JSON Formatter is part of PixHaul — a small set of browser-based tools we built because most of the “free online” alternatives are slow, ad-laden, and upload your files before they’ll process them. PixHaul does none of that.
JSON Formatter in four steps.
- 1
Paste your JSON
Drop any JSON into the input panel. Even invalid JSON — we’ll tell you exactly what’s wrong.
- 2
Pick an indent
2 spaces is the default and matches most linters. 4 spaces is common in Python configs. Min produces the smallest possible single-line JSON.
- 3
Format or minify
Format pretty-prints with your chosen indent. Minify strips all whitespace to one compact line, useful for embedding in JSON-in-string contexts.
- 4
Copy or download
Copy puts it on your clipboard. Download saves a data.json file. The Valid JSON badge confirms it parses.

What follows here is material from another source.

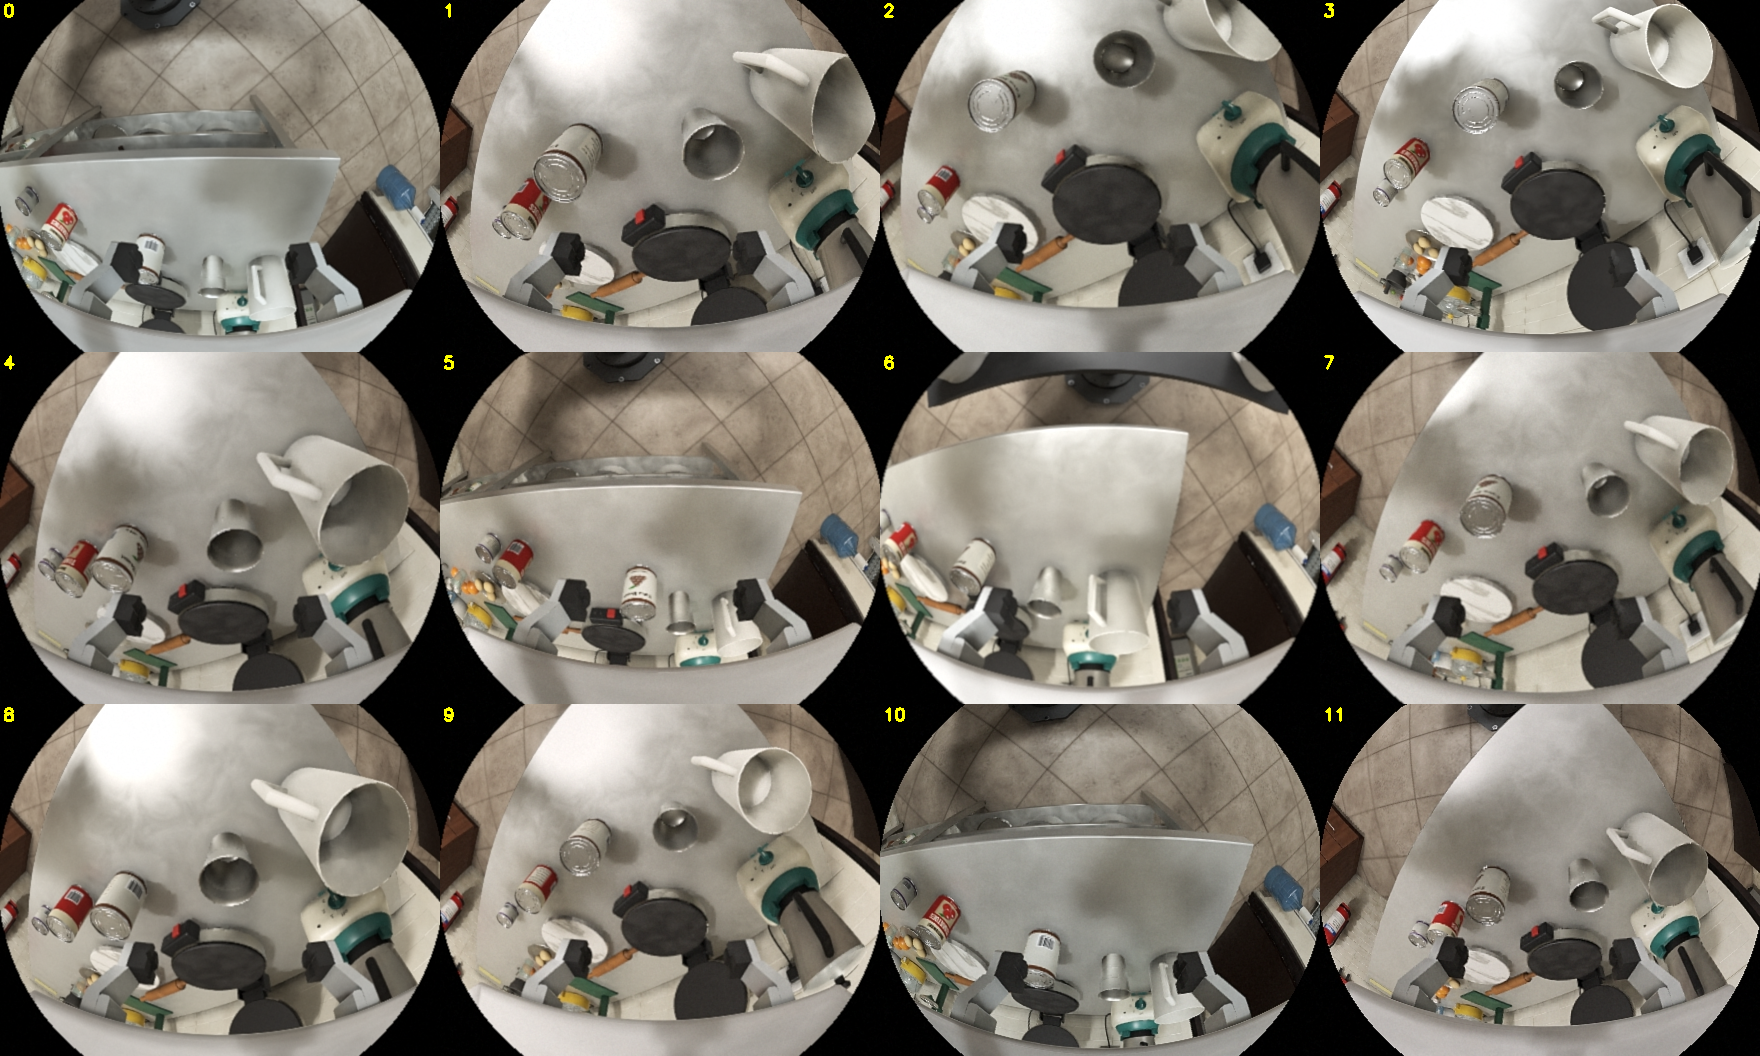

Questions, asked & answered.
Why won’t my JSON validate?
The most common causes are: trailing commas (not allowed in strict JSON), single quotes instead of double quotes, unquoted property names, and curly quotes pasted from a Word document. The error message includes a line and column to help you find it.
Is my data uploaded anywhere?
No. Formatting and parsing both happen in your browser using the built-in JSON.parse and JSON.stringify functions. Your data never leaves your device.
Can it handle very large JSON files?
Yes — within your device’s memory. Files of several megabytes are usually no problem. Hundreds of megabytes may slow the browser depending on your machine.
What’s the difference between format and beautify?
They mean the same thing. PixHaul calls it Format. Some tools call it Beautify or Pretty-Print. All three apply consistent indentation and line breaks to make the JSON readable.
Can it sort keys alphabetically?
Not currently — keys are preserved in their original order. Alphabetical sort is on the roadmap.
Does it support JSON5 or JSONC (JSON with comments)?
Not in strict mode — those are non-standard extensions. We follow the official JSON spec exactly, which is what most APIs require.
Why does the minified version look different from a website API response?
Minified JSON has no whitespace at all but is functionally identical. Servers often add no whitespace either, so what you’re seeing is the same canonical form.